Message-ID:  <19970328170706214.AAA191@smtp.persocom.com.br>
Date:         Fri, 28 Mar 1997 17:07:07 +0000
From: Joaquim Moura <mailto:joaquim.moura@PERSOCOM.COM.BR>
Subject:      Supporting poor tillers in Brazil
To: mailto:DEVEL-L@AMERICAN.EDU

Dennis Shaw asked me about what kind of help he/you could bring to better
develop the contacts I am doing, on microcredit, toward effective
accomplishments...

But, first, let me tell you about the latest contact, Wednesday past... This meeting, with the local leaders of a really national grassroots NGO, formed by the landless that are receiving their lands from the government, and which aims to support the development of these new settlements. The objective of the meeting was to confirm the possibility of Beth Outterson, a community health specialist (and a volunteer with the Partners of the Americas - Washington DC) to come to present a workshop on this issue at one of the settlements in the Distrito Federal region.

So, Wednesday morning, at 10 o'clock, I went to the office of ANCA: the National Association of Agriculture Cooperation, an organization created to support the small tillers who receive their plots from the increasing program of Agrarian Reform conducted by the government (and pushed by the Movimento dos Sem Terra - Landless Movement - MST). According the landless, leaded by the MST, get their lands from the governmental program conducted by INCRA (the official agency National Institute for Colonization and Agrarian Reform), they join ANCA, from which they receive minimal organizational and survival support. The landless people are very very poor. The government just tells them that it was started a process that will support them to develop their plots, but this is just a promise, with very weak concrete results.

Here, a delicate point. Agrarian Reform in Brazil is the main social problem, since many centuries ago... The land concentration in Brazil is a world record... If you travel through the country you will see endless empty lands, increasingly deforested and eroded, extensive pasturages, no people, no rural life... A the same time, in the cities, multitudes of hopeless people just survive in the slums, their youngsters learning to how to make their short living from violence and crime.

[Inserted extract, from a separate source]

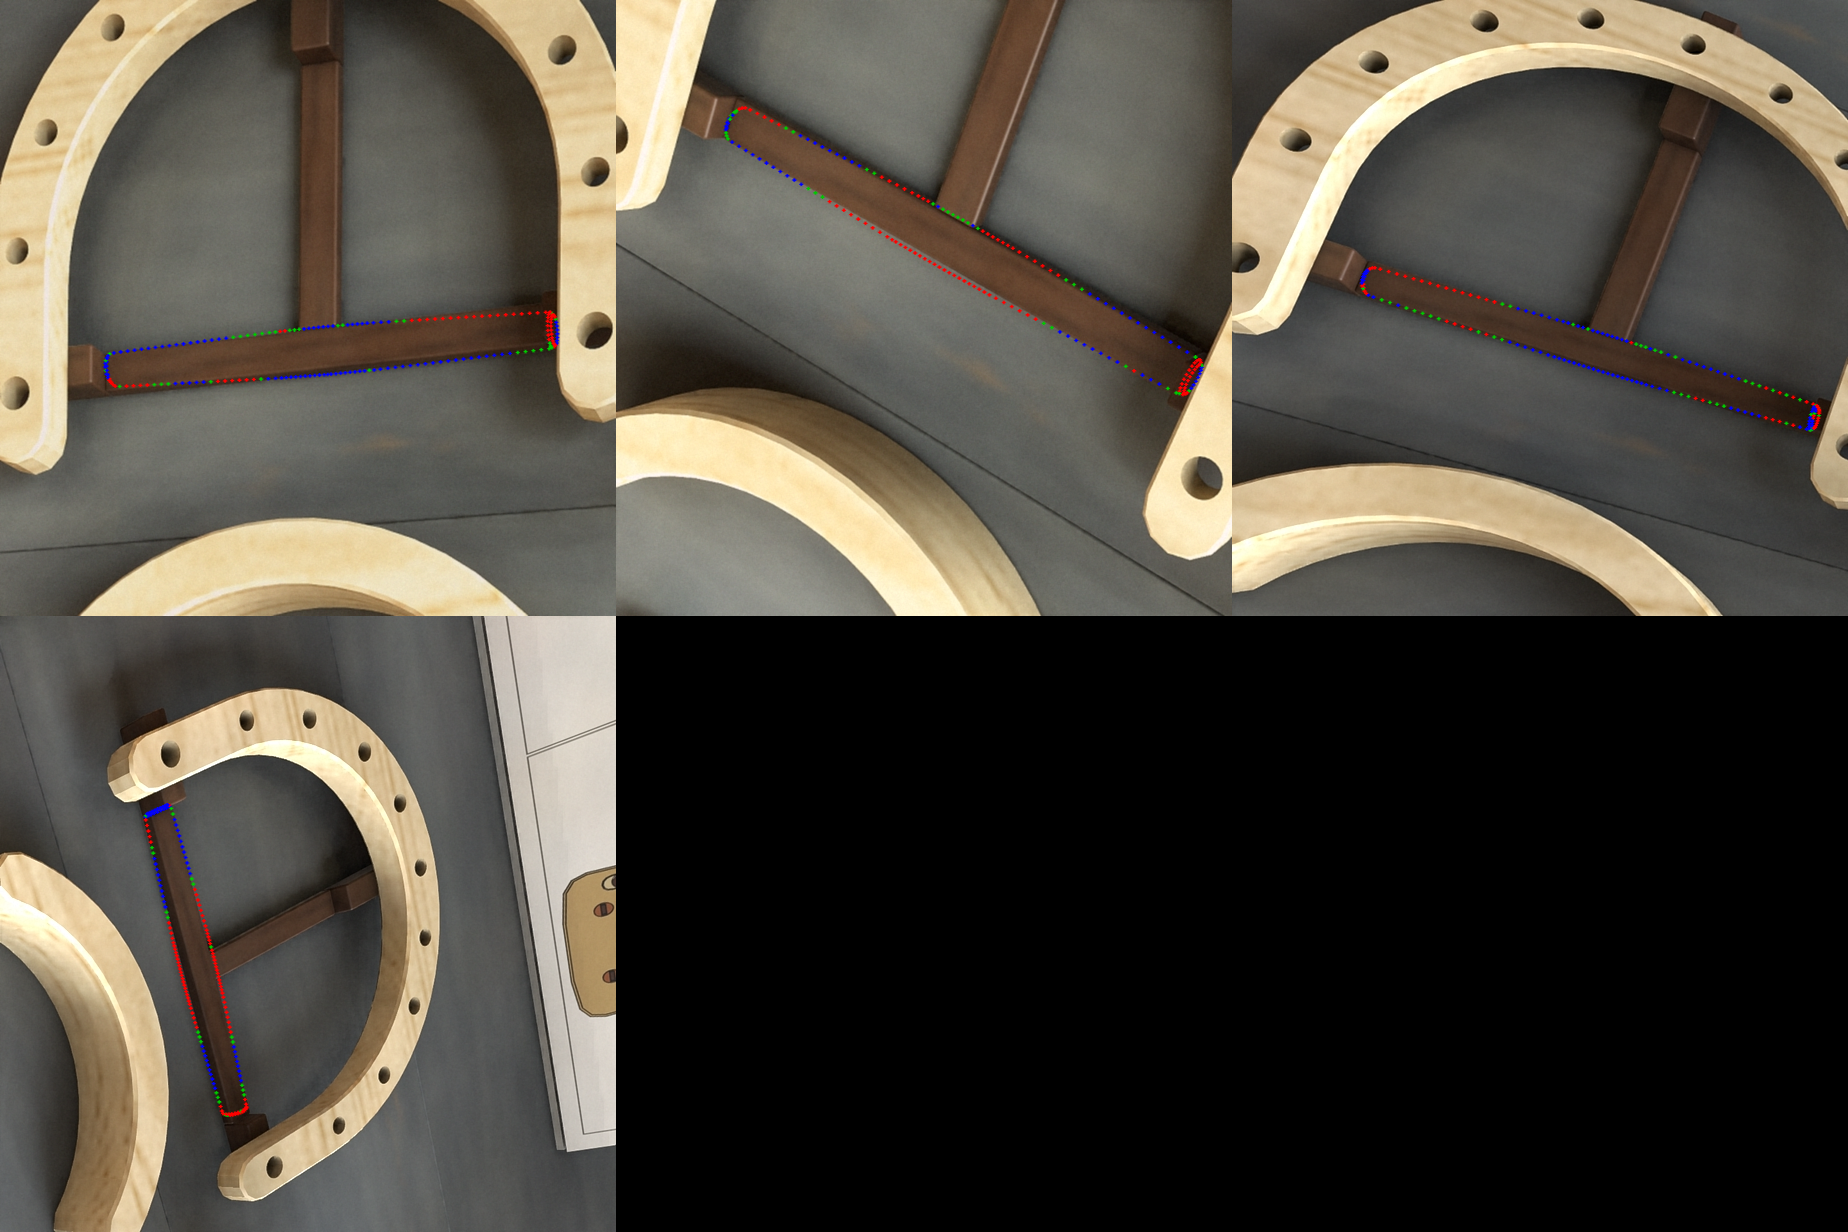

Since two years ago, the MST is increasing its presence in the Brazilian socio- economic political- cultural scene. They are really organized, and supported by many small local rural NGOs, by the Catholic Church relief agency, the Comissao Pastoral da Terra (Land Pastoral Commission), and by international mainly European agencies. Recently one of their leaders won an important award from Belgium, what caused a small diplomatic noise... Another diplomatic noise was when the Pope asked President Fernando Henrique Cardoso for accelerate the Agrarian Reform process, when this visited the Vatican, some months ago. But the President is a sociologist and he knows very well that Brazil needs to be open to its population, and he knows that this will not come without pressure. Last week he recognizes that he needs this organized pressure to be moved toward the reforms and against the old interests that insist to keep the world's hugest harvest lands in their few and lazy hands. The President knows that only agriculture and the endless rural Brazil could absorb the multitudes of unemployed people who crowds the cities, coming from the countryside in the latest two decades... Only agriculture can provide so much labor and income, since they organize themselves in a sustainable and environmentally sound way. And who are all those poor miserable people? They are the descendants of the greatest slave nation of the world: Brazil (ten times more slaves than in the USA: 5,000,000 versus 500,000). A hundred years ago (1888) they became "free" from slavery, but nobody provided them another option to develop their lives. To help these people is to help the bottom line of Brazilian nationality. Would you help?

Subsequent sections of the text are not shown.